So, you have a picture of this inhospitable wilderness with its even less hospitable roads. By contrast, in the time of King Solomon, 10th century B.C.E., the King ordered the roads approaching Jerusalem covered with basalt, a dark, dense igneous rock from lava flow that gave a smoother surface and black appearance to the road. The King’s purpose in putting down the basalt was to demonstrate his riches and his largesse, but also to make it easier for pilgrims to reach Jerusalem, and to facilitate his own travels. All such surfaced and artificially made roads were originally built and maintained for the use of the King, and so, they were called The King’s Highway. The ancient historian Josephus included that in his history of the period.
The King’s Highway. You did know I was going somewhere with that, didn’t you? Our address here is 8 The King’s Highway, Newcastle, Maine. We have three weeks to repair the highway before the King arrives at # 8. Considering the gospel this morning, John the Baptist has given us a formula to get that highway ready for the King, to prepare the way, and repentance is the watchword. ”Prepare the way of the Lord,” John declares to his listeners. “Make straight paths for him.” Make ready the road by which the Lord is coming.
How do we do that? How do we make straight those paths? By asking before God, What do I need to repent of? How many times did I not say the kind thing, but rather the easy sarcastic remark? How many times did I make a joke at someone else’s expense? To guide us we can simply lift the series of commandments right out of the first chapter of Isaiah: “Wash and make yourselves clean. Take your evil deeds out of my sight! Stop doing wrong, learn to do right! Seek justice, encourage the oppressed. Defend the cause of the fatherless, plead the case of the widow.”
John the Baptist was probably originally dedicated at the Temple by his observant parents. If you recall, his father Zachariah was a priest. This is not unlike our being baptized, christened or dedicated by our parents as infants. But it was John’s own resolve, the product of brooding and prayer, that led him to the understanding that life for him was more than acceptance of what the days might bring, of letting life happen to him. A life was given for a God-ordained task, and John disciplined himself toward this holy end. He chose a desert as his place to draw close to God. He was ascetic in his dress and in his eating habits and dwelt in solitude. Unlike ourselves, he was a stern realist in matters of right and wrong. We debate relativities; John would argue to err on the side of scruple rather than laxity. He was the embodiment of integrity in daily life, and although we might not even want to strive for the level of holiness that was his way of life, it’s good to have such a model to inspire and translate as we can into our lives in the twenty-first century.
A bit more asceticism, self-denial wouldn’t hurt any of us, and the more difficult it is, the more opportunity we have to think about the value of sacrificing a measure of our own comfort or leisure for the sake of another. Here, you have the last piece of chicken. I’ve already had enough. Something as simple as that is what Jesus did to the max, and what John practiced before him. Each of these men accepted a life lived in and for God, and for others, as God directed.

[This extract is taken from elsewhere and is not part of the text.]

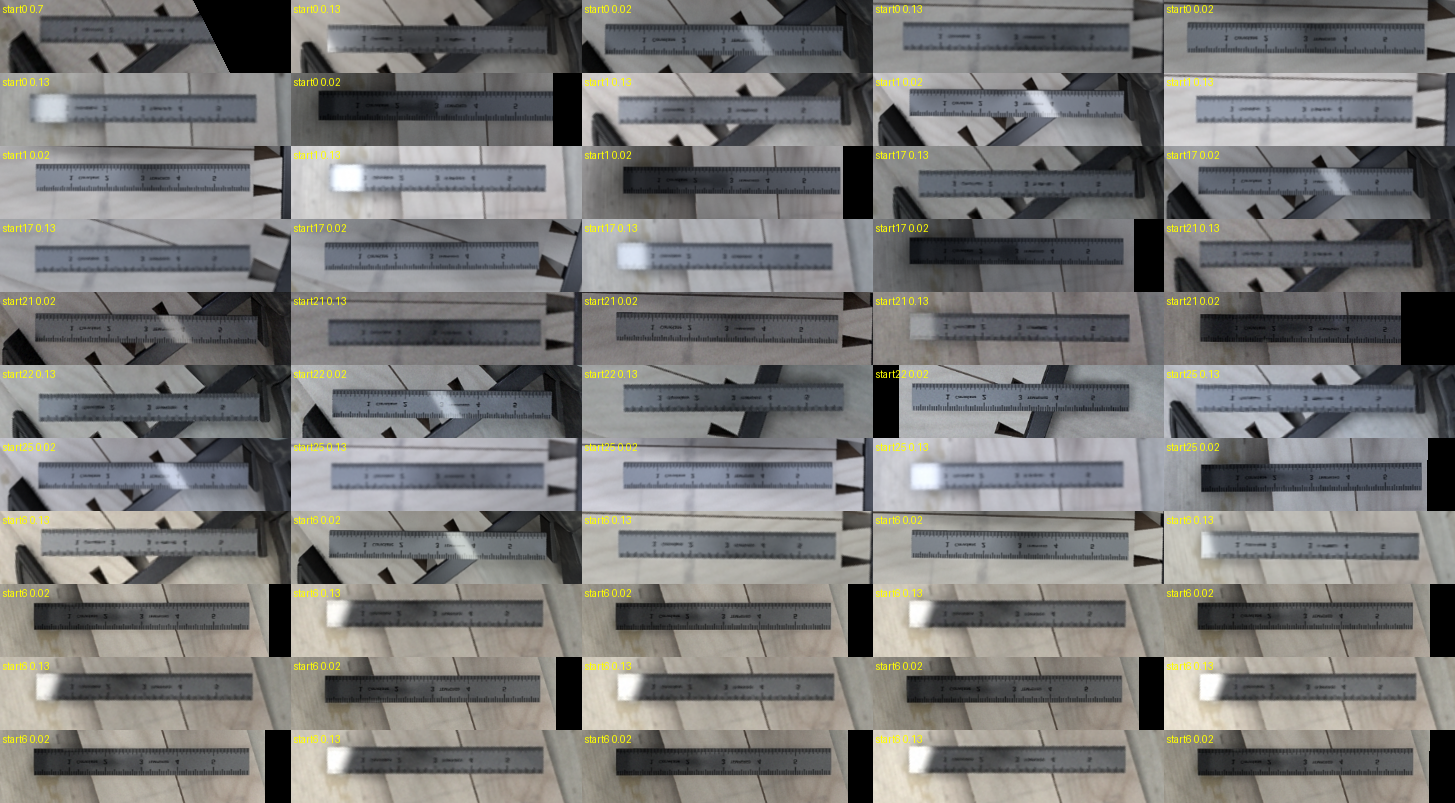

Indeed John, who was purified by his experience in the desert, came not with some opinion of his own, but with a message from God. He pointed beyond himself. He showed evil for what it was. He spoke the truth and wasn’t afraid of offending anyone. He also rebuked sin and was a signpost to God, pointing the way to those who were willing to repent, and were convicted of their own sin. He not only rebuked sin but challenged those who came out to hear him to be what they could be. He called people to higher things and did not appeal to their baser nature, the lowest common denominator of what it means to be human, characteristic of so much of the discourse we hear today.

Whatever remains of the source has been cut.